The Summer a Boy on His Bike Logged 600 Miles

When he was a kid, this southeast Michigan guy loved his bike – and still recalls hitting a big milestone on it while on vacation camping with his family

The Summer a Boy on His Bike Logged 600 Miles

My 20-inch dark orange-colored bike with a metallic gold banana seat was one of my most prized childhood possessions. I rode that bike everywhere – even if only to a neighbor's house two doors down. I don't recall when Dad equipped my bike with a speedometer, but I was hooked on keeping track of my mileage from that point on. Not only would I determine how far to the right I could get that bright orange needle on the square face of the speedometer, but I'd also ride and ride until the odometer rolled to a nice round number. Then I'd set my sights on the next round number I longed to reach.

In the summer of 1974, we went on a camping trip, my bike in tow.
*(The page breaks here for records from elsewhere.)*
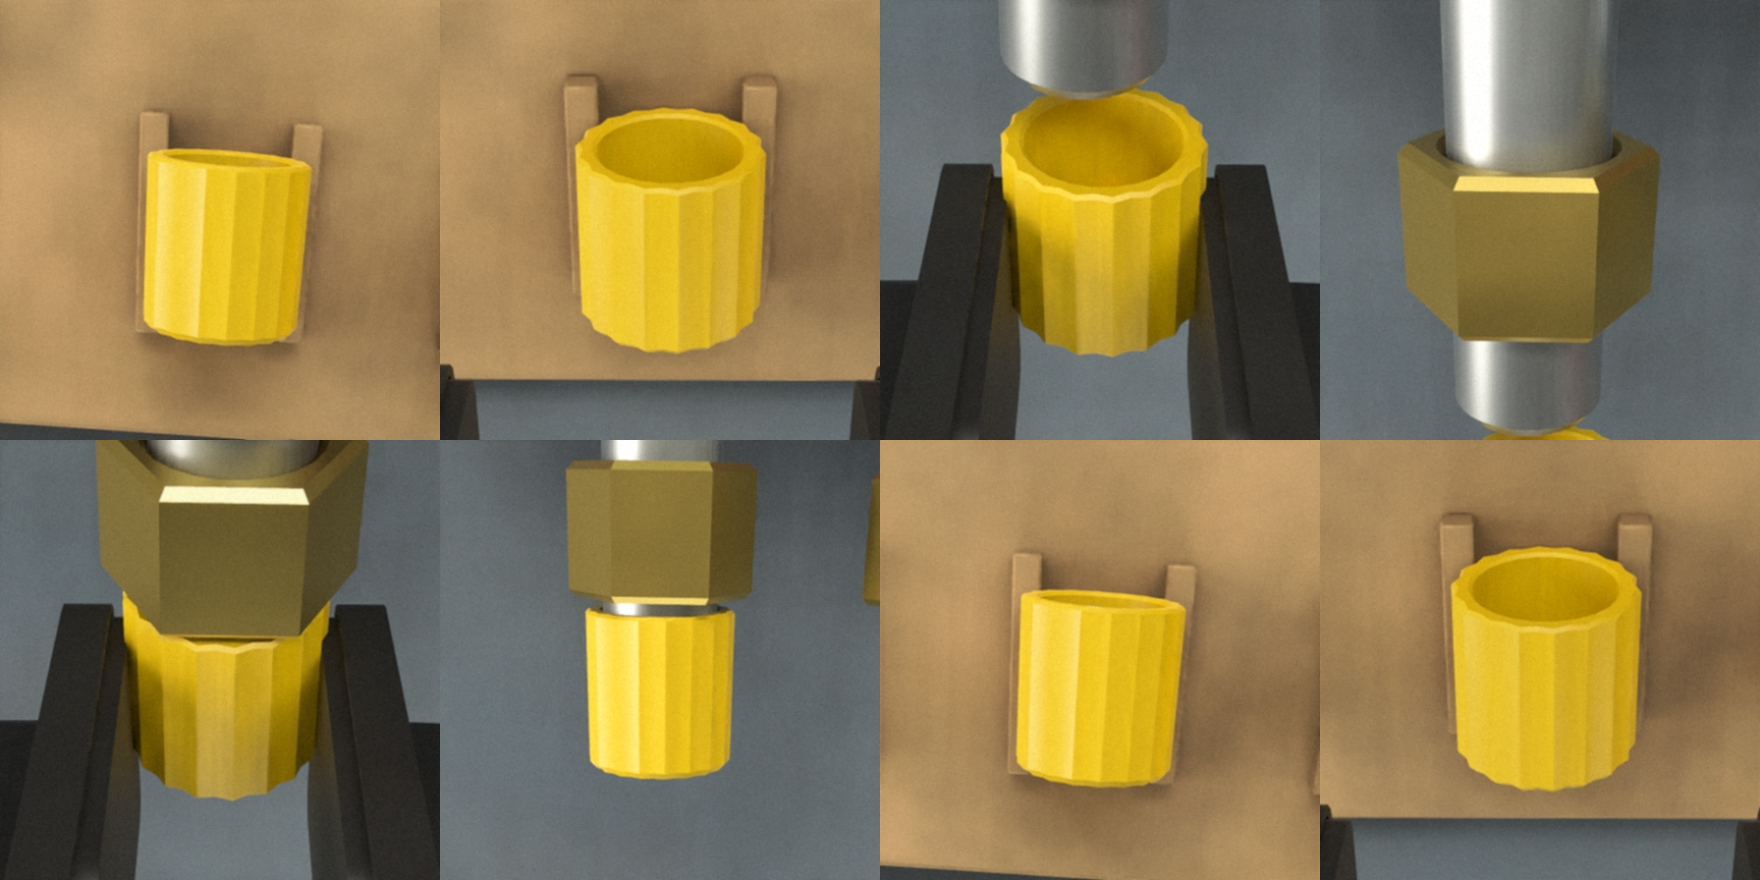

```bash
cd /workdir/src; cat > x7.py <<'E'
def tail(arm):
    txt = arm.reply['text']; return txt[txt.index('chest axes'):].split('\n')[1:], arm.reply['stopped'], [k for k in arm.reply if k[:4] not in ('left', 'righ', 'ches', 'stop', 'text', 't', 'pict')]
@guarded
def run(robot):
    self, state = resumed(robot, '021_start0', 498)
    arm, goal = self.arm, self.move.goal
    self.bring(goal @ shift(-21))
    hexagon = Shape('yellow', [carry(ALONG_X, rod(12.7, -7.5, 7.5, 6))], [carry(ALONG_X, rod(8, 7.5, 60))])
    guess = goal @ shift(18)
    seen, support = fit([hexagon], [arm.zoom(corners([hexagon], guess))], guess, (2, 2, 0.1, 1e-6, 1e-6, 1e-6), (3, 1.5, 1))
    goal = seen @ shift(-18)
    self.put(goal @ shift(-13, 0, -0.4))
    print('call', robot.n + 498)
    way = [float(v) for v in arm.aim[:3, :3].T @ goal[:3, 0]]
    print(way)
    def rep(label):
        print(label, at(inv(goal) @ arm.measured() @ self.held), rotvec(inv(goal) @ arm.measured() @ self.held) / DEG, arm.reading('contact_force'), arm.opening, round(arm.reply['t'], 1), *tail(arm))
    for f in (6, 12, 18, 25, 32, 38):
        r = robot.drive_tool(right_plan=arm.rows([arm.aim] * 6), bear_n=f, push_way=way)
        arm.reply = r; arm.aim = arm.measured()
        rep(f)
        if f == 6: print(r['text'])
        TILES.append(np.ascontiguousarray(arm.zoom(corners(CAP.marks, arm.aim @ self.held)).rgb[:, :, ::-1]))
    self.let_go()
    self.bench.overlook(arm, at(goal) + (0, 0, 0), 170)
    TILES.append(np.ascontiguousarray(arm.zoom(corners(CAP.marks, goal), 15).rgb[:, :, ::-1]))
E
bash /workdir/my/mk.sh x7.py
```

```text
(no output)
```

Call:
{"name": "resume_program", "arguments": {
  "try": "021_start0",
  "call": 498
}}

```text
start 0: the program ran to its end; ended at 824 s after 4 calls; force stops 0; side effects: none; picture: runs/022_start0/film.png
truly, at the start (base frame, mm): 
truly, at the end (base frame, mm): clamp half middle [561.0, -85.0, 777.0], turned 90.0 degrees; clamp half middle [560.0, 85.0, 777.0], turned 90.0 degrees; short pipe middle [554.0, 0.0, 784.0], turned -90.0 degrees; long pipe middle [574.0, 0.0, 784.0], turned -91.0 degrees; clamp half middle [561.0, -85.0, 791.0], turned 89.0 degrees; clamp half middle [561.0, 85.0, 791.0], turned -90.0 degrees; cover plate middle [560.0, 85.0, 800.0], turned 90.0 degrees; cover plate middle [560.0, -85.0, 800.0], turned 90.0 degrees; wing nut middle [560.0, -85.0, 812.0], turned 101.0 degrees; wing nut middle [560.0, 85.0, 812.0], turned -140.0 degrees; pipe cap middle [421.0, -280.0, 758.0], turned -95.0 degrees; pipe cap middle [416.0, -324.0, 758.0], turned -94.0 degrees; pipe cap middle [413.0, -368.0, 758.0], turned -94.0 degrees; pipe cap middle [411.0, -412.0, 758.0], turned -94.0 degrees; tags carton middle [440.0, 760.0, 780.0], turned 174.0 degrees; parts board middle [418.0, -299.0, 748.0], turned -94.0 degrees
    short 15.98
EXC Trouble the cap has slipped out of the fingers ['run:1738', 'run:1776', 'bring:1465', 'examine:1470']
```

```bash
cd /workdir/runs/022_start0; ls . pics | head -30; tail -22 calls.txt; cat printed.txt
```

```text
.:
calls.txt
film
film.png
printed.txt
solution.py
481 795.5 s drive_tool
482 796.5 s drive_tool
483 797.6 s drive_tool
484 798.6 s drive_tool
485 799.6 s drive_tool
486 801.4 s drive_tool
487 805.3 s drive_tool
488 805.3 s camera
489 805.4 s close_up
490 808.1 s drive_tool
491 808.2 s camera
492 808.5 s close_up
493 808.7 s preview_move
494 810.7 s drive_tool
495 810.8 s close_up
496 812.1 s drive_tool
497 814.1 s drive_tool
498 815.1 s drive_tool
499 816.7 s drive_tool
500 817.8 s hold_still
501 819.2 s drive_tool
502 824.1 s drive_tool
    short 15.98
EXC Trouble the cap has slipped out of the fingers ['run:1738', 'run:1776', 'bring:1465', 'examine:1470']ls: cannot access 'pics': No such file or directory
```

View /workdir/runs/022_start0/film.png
I can't recall the exact mileage at that point, but I knew it was nearing that nice, round number of 600 miles. I began riding my bike through the campground and reporting back the odometer reading to my family, though they were not terribly interested in my real-time updates. When my odometer neared 600, I couldn't do anything else but ride, ride, ride. Back in the saddle I went, wanting desperately to reach 600 miles. Through the campground, to the campground store, back to the campsite, to the bathroom, to the park registration office, to the bathroom again, for good measure. Anything to inch closer to that magical mark.

And when I finally reached my goal one lazy summer afternoon in an Indiana campground, I jumped off my bike at our campsite, ran over to the picnic table and shouted, "I reached 600 miles! I reached 600 miles!"

Once verified by skeptical eyes, an impromptu party ensued for this monumental occasion: Mom made me a triangular hat from that day's newspaper. She fashioned a beach towel into a cape and secured it loosely around my neck with a clothespin, and everyone in my family grabbed pots and pans and banged them with wooden spoons at our campsite. Dad, our erstwhile family cameraman, was live on the scene to take 8-mm footage. He also took a photo of me next to my bike as I beamed with pride.